Quelli che consideriamo problemi e che erroneamente pensiamo che ci tolgano la salute, non sono mai sicari, ma mandanti: ci mettono tra le mani l'arma con cui noi perpetreremo il delitto, ma li incolperemo sempre delle nostre disgrazie.
A monte di una difficoltà c'è solo un ostacolo.
Nient'altro.
Siamo noi a trasformarlo in un problema.
Sembrano parenti e non lo sono, perchè mentre l'ostacolo necessita che ci mettiamo in gioco studiando strategie per aggirarlo o per superarlo, quindi potenzialmente ci può rendere persino migliori, il problema, su un piano strettamente emotivo, ci ha già fermato.
Ci mette nella condizione di dover constatare i nostri limiti, di rammaricarci del fatto che sia toccato proprio a noi, di dubitare di saperlo affrontare e ci dà una lungimiranza capace di riconoscere la catastrofe nelle conseguenze.
Dopodichè, a conti fatti, se fossimo sufficientemente lucidi per accorgercene, tanto gli ostacoli, quanto i problemi hanno una risoluzione (e la matematica ce lo insegna): questo è il solo aspetto che li accomuna.
Non siamo dei Padreterno e non ci è chiesto di fare miracoli,  ma di crederci sì! Se c'è qualcosa che ci ha contrariato o deluso nel passato, non dobbiamo permettergli di affacciarsi al presente come se fosse un fantasma, ma togliergli il lenzuolo di dosso e guardarlo per ciò che è: un fatto successo, parte di quel fortunato meccanismo degli eventi per cui tutto accade.
Tutto accade: queste parole sono, al contempo, il regno del possibile e dell'inesorabile. Tutto accade grazie a noi e nonostante noi.
Solo quando ce ne saremo finalmente convinti, capiremo che possiamo fare la differenza.

Commenti

  1. La (T)ua riflessione, (A)micheTTa mia, è certamente condivisibile; soprattutto a freddo.
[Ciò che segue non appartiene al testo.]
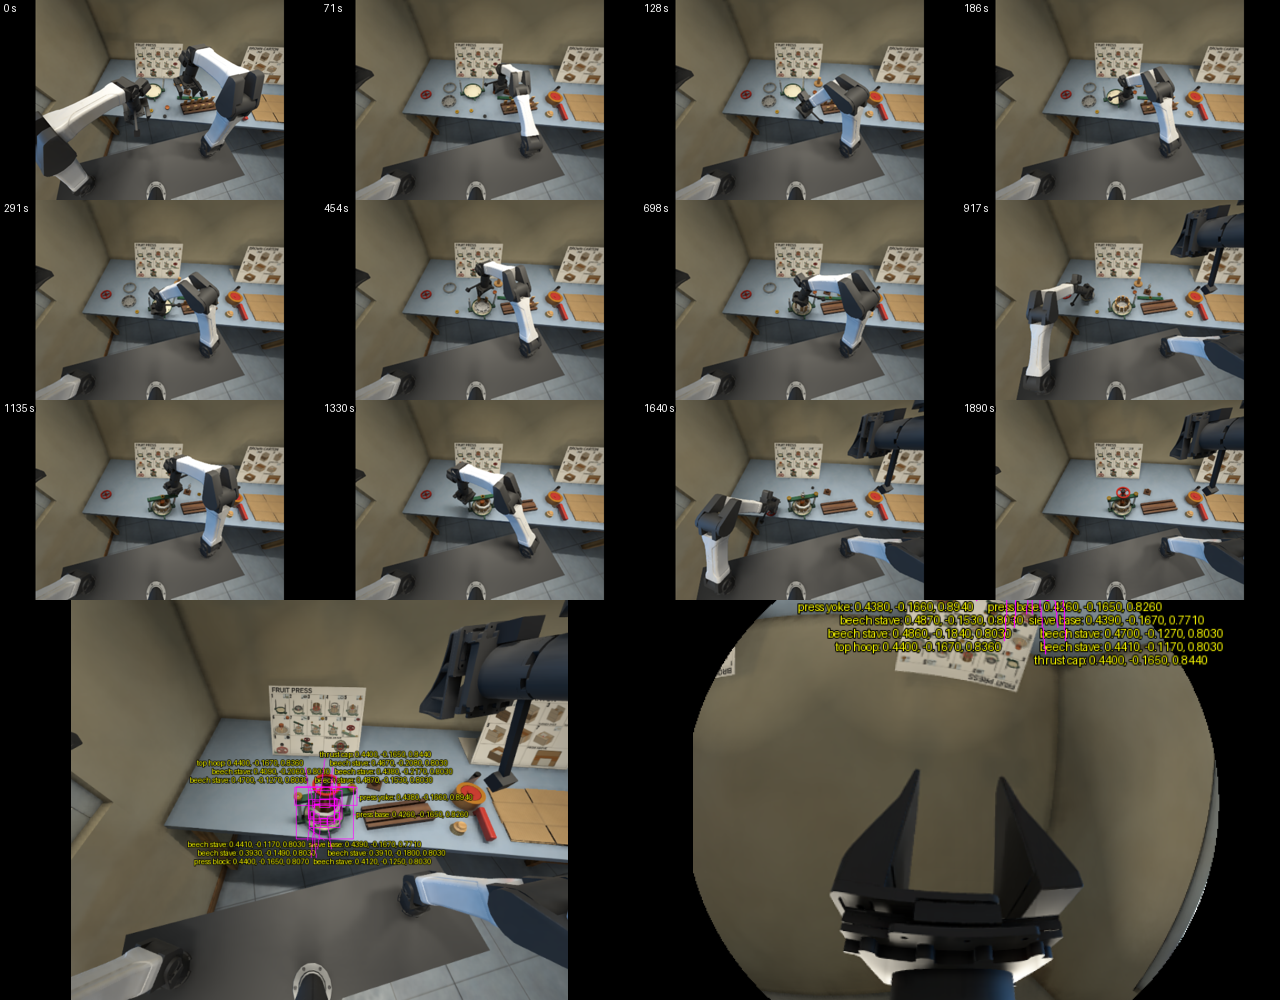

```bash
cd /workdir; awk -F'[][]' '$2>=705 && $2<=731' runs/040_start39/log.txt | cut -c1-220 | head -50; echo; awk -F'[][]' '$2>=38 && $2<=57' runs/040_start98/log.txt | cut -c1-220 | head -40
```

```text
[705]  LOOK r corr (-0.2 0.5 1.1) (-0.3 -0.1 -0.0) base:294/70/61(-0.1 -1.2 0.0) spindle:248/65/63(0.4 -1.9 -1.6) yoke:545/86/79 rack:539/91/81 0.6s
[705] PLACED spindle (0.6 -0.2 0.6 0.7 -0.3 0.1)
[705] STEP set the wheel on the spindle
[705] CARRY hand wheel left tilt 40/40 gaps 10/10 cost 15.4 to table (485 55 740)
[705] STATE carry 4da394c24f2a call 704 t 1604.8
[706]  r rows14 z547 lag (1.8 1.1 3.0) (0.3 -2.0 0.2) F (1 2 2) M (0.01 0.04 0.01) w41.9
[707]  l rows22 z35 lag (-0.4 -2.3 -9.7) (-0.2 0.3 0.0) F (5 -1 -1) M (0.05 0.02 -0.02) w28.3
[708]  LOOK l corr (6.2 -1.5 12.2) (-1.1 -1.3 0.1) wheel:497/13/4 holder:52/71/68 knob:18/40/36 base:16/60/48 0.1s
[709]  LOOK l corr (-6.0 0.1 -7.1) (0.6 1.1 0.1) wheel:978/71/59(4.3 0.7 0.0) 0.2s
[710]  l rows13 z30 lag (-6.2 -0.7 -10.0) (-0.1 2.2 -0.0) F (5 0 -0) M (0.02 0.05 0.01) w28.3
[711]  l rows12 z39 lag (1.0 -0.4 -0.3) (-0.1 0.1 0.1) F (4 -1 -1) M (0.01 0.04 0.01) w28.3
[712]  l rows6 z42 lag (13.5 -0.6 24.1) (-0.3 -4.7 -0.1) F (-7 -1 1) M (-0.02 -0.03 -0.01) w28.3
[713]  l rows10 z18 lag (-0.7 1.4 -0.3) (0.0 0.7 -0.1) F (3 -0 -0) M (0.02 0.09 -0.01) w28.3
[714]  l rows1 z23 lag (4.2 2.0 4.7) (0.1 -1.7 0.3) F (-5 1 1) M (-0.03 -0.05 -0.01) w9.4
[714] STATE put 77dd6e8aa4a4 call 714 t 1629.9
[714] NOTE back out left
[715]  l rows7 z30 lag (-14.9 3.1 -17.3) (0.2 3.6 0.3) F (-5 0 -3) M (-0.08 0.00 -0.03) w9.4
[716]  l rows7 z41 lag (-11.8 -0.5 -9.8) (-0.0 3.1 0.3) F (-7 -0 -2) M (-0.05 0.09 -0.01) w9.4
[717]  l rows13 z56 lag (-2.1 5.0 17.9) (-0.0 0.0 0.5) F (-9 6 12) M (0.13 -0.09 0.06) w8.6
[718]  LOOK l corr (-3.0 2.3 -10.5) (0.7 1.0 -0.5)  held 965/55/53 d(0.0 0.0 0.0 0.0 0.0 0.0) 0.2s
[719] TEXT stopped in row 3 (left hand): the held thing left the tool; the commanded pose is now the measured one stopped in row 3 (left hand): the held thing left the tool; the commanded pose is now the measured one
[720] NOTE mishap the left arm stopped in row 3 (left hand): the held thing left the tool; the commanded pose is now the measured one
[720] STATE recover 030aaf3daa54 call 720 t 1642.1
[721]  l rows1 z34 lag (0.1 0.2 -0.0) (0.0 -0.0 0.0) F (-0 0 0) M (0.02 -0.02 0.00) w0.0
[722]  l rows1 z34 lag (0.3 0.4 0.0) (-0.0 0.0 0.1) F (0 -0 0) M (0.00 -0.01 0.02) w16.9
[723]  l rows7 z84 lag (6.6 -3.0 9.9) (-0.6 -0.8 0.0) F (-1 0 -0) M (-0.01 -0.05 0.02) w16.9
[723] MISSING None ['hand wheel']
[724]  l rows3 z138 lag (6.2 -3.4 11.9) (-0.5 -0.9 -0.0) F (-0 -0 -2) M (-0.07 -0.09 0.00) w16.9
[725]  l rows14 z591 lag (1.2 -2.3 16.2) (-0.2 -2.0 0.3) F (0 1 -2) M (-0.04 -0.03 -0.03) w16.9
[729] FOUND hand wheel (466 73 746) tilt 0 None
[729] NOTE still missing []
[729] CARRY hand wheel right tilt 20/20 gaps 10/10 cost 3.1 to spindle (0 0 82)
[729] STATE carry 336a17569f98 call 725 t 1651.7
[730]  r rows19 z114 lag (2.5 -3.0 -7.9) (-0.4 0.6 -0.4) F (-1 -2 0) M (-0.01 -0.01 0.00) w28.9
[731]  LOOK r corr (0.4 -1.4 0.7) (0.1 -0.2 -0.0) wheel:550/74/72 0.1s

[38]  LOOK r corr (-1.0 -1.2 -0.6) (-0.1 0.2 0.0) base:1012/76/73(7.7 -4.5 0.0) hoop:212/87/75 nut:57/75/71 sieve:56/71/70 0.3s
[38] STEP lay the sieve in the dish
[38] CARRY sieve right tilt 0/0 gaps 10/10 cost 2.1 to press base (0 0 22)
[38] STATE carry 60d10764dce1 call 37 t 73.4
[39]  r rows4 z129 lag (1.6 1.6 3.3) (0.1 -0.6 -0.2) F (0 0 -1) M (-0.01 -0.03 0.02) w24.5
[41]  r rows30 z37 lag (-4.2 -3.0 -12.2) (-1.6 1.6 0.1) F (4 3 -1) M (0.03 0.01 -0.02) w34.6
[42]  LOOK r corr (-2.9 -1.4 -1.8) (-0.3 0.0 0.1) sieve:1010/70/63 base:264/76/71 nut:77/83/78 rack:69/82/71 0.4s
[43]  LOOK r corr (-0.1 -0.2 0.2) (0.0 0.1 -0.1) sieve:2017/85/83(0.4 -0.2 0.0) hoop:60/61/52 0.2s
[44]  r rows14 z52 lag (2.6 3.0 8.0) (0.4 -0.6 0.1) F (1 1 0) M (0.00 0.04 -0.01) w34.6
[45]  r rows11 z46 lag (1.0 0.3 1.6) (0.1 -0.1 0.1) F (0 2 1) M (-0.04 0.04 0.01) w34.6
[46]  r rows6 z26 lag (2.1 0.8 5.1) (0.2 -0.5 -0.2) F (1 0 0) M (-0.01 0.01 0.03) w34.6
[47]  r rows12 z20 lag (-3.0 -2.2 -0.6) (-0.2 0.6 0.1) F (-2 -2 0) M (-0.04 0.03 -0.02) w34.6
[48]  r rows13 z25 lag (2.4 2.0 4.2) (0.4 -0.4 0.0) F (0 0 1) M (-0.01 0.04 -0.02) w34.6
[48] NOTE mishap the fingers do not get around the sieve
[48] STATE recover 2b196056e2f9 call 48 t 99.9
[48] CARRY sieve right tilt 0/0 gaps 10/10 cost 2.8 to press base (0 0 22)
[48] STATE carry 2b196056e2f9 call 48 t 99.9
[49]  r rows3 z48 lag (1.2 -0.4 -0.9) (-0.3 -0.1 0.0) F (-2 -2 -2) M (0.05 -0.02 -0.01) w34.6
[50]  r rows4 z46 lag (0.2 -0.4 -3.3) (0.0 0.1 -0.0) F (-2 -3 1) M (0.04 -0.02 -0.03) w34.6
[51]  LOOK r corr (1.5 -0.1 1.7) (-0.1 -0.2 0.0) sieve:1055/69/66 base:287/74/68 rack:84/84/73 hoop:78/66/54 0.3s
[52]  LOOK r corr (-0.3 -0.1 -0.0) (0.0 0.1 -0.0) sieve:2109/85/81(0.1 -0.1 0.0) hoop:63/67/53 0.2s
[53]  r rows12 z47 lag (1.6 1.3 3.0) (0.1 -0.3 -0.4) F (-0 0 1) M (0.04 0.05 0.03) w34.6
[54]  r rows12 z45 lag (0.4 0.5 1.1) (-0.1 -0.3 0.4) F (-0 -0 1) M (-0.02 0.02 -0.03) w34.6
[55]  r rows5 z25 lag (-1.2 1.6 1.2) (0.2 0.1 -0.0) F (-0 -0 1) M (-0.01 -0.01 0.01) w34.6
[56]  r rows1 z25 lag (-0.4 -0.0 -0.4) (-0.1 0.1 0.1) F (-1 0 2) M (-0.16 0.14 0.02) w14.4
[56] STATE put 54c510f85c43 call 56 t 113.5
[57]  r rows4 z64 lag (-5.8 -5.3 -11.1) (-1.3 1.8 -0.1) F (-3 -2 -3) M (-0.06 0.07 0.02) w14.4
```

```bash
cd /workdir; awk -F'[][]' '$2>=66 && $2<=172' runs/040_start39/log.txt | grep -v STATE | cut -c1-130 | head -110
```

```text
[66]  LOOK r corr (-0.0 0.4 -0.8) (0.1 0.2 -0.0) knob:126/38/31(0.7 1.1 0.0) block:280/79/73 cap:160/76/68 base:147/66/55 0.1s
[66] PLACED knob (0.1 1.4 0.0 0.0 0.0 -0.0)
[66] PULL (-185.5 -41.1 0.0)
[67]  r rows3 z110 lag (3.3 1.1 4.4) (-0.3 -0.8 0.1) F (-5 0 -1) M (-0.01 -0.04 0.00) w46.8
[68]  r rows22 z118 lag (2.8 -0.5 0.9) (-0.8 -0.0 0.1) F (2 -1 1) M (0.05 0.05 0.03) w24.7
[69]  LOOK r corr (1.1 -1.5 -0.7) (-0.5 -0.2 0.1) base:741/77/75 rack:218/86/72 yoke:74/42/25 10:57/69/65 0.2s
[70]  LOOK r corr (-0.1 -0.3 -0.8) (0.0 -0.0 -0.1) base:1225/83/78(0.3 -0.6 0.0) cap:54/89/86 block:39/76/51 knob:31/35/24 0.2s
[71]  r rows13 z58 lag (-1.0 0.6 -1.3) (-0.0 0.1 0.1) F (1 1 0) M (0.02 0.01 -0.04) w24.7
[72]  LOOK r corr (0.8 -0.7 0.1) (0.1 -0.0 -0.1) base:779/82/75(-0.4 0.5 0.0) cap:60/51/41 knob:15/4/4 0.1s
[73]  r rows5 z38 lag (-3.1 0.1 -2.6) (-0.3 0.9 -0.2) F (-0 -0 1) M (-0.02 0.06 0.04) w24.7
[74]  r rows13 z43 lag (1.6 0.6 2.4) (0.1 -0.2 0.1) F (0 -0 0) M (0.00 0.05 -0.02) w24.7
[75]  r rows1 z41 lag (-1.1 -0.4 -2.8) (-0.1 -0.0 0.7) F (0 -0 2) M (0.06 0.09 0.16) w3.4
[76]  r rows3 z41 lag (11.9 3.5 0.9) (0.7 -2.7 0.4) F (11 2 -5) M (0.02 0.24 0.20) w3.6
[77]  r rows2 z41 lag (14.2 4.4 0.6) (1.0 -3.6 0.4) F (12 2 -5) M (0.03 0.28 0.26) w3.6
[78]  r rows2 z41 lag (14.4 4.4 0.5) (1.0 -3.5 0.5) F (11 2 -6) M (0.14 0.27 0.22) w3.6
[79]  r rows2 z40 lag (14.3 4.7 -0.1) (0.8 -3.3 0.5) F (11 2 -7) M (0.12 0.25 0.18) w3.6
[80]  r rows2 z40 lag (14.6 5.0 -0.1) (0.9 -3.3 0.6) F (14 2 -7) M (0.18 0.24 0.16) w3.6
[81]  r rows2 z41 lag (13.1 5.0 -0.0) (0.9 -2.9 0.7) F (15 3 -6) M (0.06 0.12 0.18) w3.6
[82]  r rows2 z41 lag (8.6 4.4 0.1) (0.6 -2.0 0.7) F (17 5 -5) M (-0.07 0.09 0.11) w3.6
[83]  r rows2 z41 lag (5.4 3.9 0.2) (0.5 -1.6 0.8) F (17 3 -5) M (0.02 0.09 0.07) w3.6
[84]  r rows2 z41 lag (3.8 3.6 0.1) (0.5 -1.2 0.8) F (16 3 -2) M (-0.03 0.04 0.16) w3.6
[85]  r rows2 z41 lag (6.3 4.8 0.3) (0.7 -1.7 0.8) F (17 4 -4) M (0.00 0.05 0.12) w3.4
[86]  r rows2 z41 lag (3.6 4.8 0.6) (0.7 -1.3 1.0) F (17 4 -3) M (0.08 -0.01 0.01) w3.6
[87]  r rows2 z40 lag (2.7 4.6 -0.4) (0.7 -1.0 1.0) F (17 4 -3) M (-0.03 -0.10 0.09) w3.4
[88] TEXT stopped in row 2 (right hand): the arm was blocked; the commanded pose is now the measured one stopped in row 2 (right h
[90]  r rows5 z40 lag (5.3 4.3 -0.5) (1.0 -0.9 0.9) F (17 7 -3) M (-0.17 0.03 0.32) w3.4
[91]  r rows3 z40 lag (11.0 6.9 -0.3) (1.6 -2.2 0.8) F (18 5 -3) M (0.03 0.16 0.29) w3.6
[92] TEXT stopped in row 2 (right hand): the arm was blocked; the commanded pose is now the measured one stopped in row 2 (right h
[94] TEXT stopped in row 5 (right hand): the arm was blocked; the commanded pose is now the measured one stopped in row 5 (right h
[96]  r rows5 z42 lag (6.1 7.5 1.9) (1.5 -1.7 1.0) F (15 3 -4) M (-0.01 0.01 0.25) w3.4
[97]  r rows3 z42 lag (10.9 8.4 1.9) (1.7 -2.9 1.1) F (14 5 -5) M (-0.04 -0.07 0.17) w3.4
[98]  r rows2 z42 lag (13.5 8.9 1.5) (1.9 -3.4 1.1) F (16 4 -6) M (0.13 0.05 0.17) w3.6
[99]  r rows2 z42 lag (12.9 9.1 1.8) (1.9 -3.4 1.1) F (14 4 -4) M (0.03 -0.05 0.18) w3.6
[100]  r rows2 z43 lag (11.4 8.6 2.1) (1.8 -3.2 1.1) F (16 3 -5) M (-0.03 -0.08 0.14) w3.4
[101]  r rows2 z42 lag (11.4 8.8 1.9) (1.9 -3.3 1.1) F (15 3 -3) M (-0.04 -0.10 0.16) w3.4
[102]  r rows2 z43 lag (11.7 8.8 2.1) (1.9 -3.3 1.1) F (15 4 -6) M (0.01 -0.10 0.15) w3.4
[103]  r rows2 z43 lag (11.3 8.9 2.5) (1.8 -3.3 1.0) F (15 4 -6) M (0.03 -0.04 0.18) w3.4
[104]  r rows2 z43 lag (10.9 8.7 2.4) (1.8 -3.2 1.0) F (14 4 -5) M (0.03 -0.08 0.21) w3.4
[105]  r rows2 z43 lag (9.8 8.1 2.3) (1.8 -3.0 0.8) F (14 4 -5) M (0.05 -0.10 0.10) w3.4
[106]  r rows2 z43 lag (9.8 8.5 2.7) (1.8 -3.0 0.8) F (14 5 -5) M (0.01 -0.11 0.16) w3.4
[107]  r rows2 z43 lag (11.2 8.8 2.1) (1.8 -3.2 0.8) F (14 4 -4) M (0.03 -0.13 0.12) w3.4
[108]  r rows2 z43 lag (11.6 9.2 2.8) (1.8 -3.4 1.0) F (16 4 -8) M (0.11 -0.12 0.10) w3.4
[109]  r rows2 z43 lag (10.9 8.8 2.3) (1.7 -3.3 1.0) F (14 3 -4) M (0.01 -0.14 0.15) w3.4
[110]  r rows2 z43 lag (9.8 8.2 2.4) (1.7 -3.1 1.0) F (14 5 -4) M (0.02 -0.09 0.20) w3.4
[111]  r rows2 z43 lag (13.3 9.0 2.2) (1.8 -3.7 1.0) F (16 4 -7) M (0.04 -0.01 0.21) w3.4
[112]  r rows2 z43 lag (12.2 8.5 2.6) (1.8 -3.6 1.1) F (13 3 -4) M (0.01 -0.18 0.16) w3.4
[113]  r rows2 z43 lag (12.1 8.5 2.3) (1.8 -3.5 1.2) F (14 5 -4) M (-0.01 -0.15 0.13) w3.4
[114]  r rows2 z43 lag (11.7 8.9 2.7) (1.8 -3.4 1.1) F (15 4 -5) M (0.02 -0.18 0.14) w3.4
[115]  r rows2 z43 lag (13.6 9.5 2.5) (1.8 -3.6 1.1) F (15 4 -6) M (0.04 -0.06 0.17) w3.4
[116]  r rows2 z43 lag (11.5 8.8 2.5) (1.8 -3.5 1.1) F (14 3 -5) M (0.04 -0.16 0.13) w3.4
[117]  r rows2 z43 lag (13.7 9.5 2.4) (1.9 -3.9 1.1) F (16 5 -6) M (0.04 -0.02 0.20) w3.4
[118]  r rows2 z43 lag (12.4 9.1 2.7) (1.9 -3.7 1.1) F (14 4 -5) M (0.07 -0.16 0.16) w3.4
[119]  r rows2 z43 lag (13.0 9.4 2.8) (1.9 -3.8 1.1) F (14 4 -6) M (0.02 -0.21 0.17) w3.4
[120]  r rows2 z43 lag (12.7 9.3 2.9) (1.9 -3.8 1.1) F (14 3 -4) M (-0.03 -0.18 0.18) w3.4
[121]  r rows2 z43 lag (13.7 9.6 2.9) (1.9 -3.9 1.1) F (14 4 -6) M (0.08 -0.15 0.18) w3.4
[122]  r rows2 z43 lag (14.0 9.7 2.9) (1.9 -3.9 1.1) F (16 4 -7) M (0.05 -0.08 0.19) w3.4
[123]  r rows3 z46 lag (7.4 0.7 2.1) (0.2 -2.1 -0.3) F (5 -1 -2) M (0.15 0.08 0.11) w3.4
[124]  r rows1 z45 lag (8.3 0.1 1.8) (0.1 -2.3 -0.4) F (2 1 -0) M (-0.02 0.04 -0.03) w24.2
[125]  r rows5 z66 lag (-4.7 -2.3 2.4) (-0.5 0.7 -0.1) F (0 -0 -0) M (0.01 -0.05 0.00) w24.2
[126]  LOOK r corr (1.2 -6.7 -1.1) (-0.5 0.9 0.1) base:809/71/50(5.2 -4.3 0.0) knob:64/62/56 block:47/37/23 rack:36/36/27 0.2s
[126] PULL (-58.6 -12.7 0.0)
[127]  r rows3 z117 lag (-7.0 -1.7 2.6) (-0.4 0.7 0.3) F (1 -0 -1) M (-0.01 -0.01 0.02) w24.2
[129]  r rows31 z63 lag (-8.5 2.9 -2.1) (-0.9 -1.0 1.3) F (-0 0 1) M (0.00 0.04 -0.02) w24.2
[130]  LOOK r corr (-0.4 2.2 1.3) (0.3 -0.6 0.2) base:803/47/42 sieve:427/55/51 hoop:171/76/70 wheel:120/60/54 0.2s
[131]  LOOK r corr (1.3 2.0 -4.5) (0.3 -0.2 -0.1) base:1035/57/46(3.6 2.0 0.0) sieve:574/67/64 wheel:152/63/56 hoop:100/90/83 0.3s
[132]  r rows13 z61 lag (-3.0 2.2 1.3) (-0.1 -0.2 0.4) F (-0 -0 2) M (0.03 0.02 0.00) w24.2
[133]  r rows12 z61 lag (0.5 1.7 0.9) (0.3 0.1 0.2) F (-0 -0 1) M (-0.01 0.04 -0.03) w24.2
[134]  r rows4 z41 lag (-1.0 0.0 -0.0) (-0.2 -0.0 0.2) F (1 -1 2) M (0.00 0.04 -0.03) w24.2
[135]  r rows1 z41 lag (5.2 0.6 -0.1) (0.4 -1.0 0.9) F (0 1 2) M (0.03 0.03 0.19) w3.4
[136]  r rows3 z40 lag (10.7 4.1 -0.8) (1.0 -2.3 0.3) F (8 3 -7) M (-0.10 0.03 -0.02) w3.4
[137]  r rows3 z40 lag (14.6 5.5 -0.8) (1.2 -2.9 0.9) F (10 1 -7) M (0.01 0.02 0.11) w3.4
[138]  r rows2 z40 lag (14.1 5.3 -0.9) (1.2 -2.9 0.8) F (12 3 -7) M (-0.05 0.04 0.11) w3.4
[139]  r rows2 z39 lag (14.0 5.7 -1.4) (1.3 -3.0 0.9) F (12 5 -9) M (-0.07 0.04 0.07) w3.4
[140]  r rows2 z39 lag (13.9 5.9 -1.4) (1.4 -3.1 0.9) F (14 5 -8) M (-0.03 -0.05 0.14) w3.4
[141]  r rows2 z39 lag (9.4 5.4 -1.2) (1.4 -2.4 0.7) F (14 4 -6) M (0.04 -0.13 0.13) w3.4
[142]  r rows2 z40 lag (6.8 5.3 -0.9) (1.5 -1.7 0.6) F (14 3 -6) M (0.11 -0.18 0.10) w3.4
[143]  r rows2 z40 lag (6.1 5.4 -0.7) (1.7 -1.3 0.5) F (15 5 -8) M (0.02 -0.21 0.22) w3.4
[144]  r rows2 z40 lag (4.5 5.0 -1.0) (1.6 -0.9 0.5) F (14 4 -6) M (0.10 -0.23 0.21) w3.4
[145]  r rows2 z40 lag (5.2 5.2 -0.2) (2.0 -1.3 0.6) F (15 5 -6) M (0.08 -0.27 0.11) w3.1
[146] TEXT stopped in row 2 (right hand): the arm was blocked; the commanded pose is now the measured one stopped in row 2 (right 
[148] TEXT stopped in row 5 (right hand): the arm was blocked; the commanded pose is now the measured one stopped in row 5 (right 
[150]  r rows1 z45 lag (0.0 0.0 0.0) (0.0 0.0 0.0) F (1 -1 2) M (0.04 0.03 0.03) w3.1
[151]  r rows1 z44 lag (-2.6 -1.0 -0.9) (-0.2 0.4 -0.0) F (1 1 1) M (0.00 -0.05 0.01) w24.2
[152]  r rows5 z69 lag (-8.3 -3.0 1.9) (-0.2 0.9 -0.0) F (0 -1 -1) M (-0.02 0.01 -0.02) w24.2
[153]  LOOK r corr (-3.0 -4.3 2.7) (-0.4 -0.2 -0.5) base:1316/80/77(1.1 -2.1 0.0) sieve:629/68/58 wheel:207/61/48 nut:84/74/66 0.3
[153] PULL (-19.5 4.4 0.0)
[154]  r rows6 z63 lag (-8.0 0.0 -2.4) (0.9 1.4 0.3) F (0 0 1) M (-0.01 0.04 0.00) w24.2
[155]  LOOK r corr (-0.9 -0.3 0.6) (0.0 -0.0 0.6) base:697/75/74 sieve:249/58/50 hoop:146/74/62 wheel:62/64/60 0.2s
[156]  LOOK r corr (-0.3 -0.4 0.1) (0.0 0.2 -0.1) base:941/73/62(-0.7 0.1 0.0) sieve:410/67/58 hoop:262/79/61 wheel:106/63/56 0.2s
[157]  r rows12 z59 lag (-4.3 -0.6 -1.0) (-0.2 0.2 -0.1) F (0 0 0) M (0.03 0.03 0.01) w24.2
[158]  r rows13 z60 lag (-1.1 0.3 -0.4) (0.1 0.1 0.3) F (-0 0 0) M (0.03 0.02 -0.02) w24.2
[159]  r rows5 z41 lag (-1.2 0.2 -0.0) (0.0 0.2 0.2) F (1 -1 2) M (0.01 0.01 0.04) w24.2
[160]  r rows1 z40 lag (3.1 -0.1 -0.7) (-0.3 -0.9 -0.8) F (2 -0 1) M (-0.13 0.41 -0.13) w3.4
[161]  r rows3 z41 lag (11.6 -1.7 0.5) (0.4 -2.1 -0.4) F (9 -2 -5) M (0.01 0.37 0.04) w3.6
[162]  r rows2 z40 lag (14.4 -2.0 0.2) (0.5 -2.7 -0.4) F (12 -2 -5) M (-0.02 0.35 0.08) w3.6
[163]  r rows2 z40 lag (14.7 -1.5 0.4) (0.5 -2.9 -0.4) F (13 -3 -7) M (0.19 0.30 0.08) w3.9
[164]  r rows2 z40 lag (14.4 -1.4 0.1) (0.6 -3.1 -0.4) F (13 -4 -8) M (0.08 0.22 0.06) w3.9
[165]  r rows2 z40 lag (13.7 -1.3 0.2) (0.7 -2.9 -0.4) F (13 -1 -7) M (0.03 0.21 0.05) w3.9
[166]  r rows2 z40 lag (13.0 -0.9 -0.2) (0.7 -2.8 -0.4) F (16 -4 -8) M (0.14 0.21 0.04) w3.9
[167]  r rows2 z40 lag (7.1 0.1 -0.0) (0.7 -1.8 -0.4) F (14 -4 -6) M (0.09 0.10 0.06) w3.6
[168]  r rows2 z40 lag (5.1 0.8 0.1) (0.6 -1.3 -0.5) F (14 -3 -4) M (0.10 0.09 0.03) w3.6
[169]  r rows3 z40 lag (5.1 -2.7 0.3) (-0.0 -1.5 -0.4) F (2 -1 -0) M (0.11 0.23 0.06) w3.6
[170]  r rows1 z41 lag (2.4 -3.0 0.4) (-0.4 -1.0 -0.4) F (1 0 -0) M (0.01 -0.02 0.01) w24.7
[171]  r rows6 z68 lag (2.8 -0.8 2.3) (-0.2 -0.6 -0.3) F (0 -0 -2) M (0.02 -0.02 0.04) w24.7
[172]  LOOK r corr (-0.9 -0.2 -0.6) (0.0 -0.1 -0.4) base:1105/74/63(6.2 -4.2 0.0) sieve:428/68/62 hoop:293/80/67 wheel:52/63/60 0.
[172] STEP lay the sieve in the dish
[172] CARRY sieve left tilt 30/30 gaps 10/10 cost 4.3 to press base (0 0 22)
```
Il fatto è che, a caldo, tendiamo a vedere il solo nero. Un ostacolo di un metro ci appare alto quanto un palazzo. Tuttavia, il tutto è mediato dalla nostra indole. Più si è emotivi e più i problemi destabilizzano, ci insidiano e dilatano i tempi della risoluzione.
    Ma il sole sorge ogni giorno, e ogni giorno ci viene data la possibilità di fare meglio e accettare ciò che non possiamo cambiare...

    Di' a (L)ala di indossare i fantasmini, ché oggi (C)huck la porterà per campi a liberare i (S)ospireTTi...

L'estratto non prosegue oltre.